In January 1995, five of us in a North London band called the Flaming Stars showed up at the original Toe-Rag Studios in Shoreditch to record our debut EP for a small label called Vinyl Japan UK. We’d been gigging for all of two months, and had no great plans for the future. Fast-forward to 2005, and after ten years, seven albums and fourteen singles – about 120 studio tracks in all, not counting the seven sessions for John Peel – our relationship with the label ended when they went out of business. Right now, as we’re about to start recording a new studio album for Ace Records (due out in September), it’s a real pleasure to have the chance to round up a representative selection of the now-deleted Vinyl Japan stuff in a double CD compilation to mark our first ten years as a recording outfit.

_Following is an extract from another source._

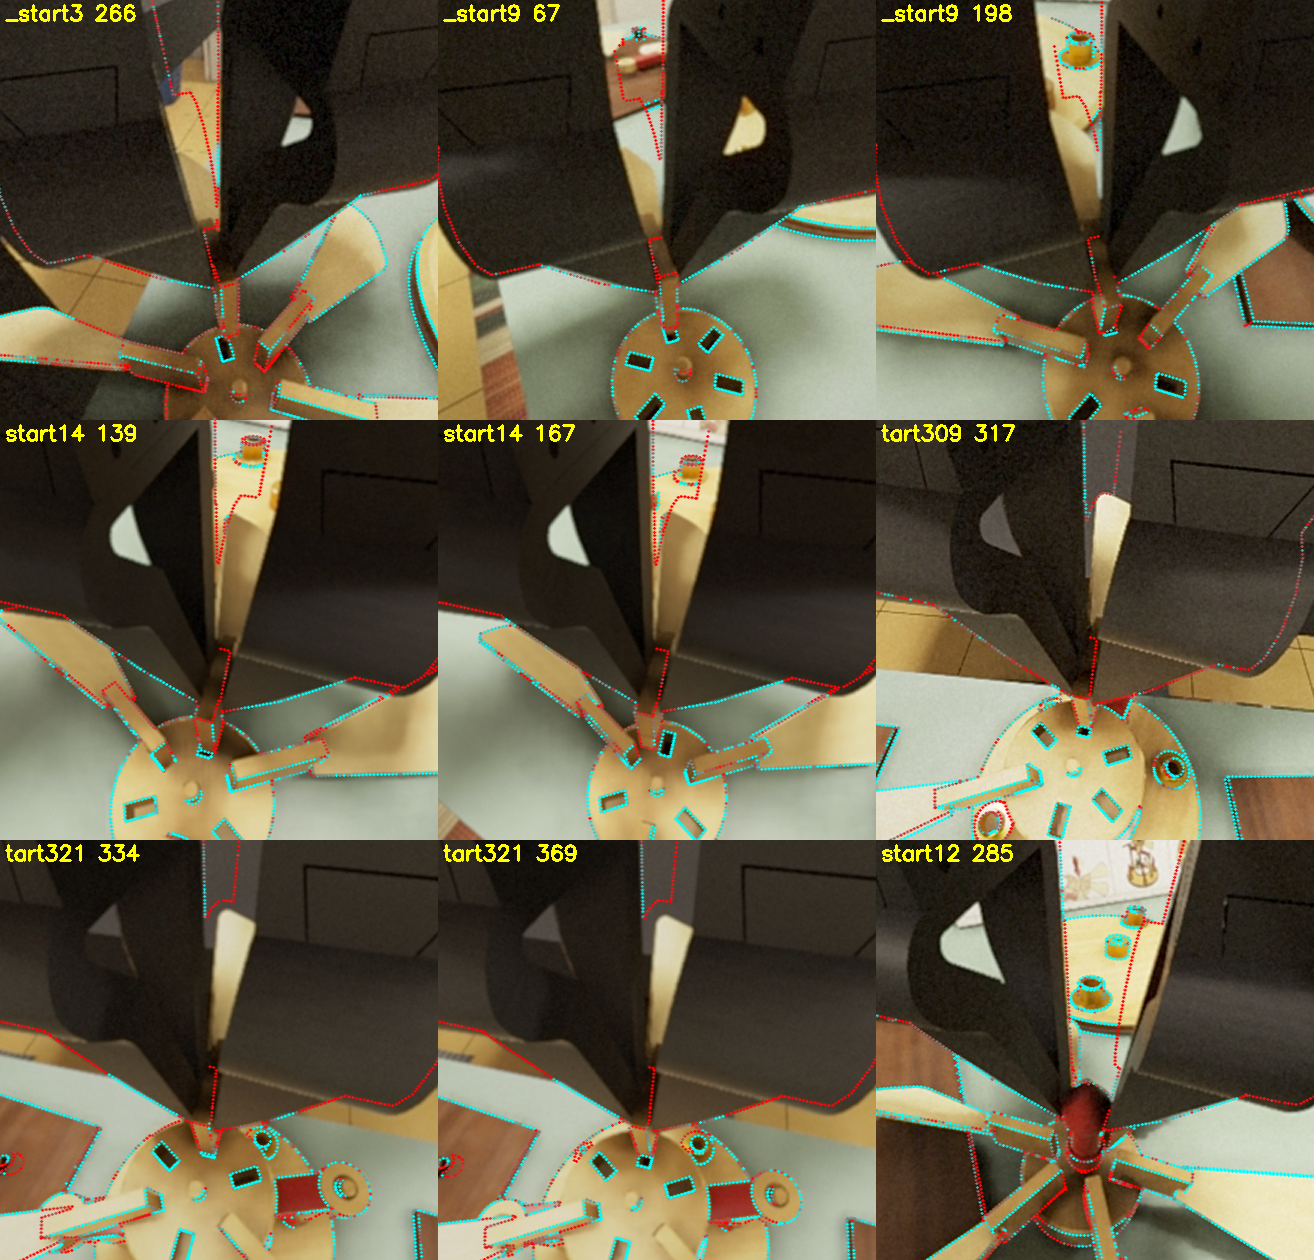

In a decade of touring, we’ve had a fair few memorable nights in many different countries… looking out of the dressing-room windows at the Liquid Room in Tokyo before our shows with Thee Headcoats and Headcoatees, and seeing the whole of the Shinjuku district spread out below us like a scene from Bladerunner because the 1,000-capacity venue was on the top floor of a skyscraper... playing in Boston alongside JJ Rassler’s Downbeat 5 at The Abbey Lounge, a no-nonsense rock’n’roll gin joint with underwear nailed to the walls... opening for the full original lineup of the Pogues at Brixton Academy a couple of days before Christmas, then watching fake snow pour down from the ceiling during Fairytale Of New York… a show in a converted slaughterhouse in Pau in the French Pyrenees where they’d even built their own Tiki Bar specially for the occasion... supporting Jello Biafra in San Francisco in a former burlesque hall… numerous tours of Germany, seeing how many people we could pack into Wild At Heart in Berlin and still have room to breathe, or playing at the Molotov on the Reeperbahn in Hamburg on a stage allegedly made from bits of the old one at the Star Club.
Just in case you’re running away with the idea that every gig’s been a blinder and every promoter a diamond geezer, let’s pause a while and shudder as we remember Newport in South Wales, where the support band at the soundcheck said ‘No-one’s gonna be here tonight, cause it’s way too expensive for our mates to get in (it was all of £3.00), and no-one’s ever bloody heard of you lot’. They were right.
All in all, it’s been a hell of an enjoyable ride so far. LONDON AFTER MIDNIGHT rounds up all the singles, representative tracks from each of our seven studio LPs, and a selection of rarities that are either new to CD or were only ever pressed up in quantities of about fifty as radio promos. The collection is accompanied by a lavish selection of photos and memorabilia and extensive sleevenotes detailing our history so far.